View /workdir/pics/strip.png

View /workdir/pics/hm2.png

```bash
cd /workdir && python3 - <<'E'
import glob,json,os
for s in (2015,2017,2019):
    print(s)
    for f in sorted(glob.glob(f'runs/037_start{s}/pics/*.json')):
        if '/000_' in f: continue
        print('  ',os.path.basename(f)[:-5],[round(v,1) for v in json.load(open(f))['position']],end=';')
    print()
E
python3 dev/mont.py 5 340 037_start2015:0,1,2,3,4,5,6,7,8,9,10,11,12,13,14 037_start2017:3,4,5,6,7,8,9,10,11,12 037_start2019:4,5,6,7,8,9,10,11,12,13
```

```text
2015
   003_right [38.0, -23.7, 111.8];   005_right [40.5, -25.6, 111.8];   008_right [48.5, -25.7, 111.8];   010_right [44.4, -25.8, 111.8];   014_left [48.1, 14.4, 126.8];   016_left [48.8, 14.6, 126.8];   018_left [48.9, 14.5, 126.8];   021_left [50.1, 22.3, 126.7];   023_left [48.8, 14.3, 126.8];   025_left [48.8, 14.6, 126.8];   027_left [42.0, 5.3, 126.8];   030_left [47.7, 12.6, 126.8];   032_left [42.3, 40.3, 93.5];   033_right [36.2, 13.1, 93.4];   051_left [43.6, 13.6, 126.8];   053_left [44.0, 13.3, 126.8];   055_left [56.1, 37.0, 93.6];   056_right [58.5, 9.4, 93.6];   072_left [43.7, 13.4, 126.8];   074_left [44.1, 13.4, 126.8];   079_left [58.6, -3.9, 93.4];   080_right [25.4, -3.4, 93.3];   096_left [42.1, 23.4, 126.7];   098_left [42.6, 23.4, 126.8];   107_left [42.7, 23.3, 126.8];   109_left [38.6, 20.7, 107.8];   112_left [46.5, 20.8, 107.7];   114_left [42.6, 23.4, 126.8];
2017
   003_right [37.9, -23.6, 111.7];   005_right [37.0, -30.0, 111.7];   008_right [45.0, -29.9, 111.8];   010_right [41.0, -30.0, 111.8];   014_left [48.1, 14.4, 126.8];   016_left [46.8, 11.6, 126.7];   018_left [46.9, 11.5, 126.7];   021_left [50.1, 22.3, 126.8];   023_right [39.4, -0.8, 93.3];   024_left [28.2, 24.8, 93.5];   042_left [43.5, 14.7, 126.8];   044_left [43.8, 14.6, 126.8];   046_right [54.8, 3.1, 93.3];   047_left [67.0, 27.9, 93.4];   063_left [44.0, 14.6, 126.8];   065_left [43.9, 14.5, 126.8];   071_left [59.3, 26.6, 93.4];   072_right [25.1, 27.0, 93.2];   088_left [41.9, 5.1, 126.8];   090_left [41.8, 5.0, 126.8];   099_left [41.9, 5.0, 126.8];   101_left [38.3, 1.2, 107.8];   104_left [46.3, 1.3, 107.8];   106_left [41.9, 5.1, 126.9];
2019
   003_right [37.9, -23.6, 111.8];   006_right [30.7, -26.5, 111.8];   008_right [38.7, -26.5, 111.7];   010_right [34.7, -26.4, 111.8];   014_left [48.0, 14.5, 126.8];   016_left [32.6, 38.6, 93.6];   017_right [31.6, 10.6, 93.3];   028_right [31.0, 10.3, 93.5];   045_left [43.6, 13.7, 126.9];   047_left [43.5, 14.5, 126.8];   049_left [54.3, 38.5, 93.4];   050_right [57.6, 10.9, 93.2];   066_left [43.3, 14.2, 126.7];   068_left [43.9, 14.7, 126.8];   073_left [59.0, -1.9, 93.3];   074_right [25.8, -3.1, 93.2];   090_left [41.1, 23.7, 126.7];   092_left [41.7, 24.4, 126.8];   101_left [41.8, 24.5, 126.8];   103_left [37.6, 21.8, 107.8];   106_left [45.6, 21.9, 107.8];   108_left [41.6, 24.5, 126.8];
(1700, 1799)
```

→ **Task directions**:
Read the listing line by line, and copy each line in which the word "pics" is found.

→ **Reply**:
View /workdir/pics/strip.png
View /workdir/pics/hm2.png
    for f in sorted(glob.glob(f'runs/037_start{s}/pics/*.json')):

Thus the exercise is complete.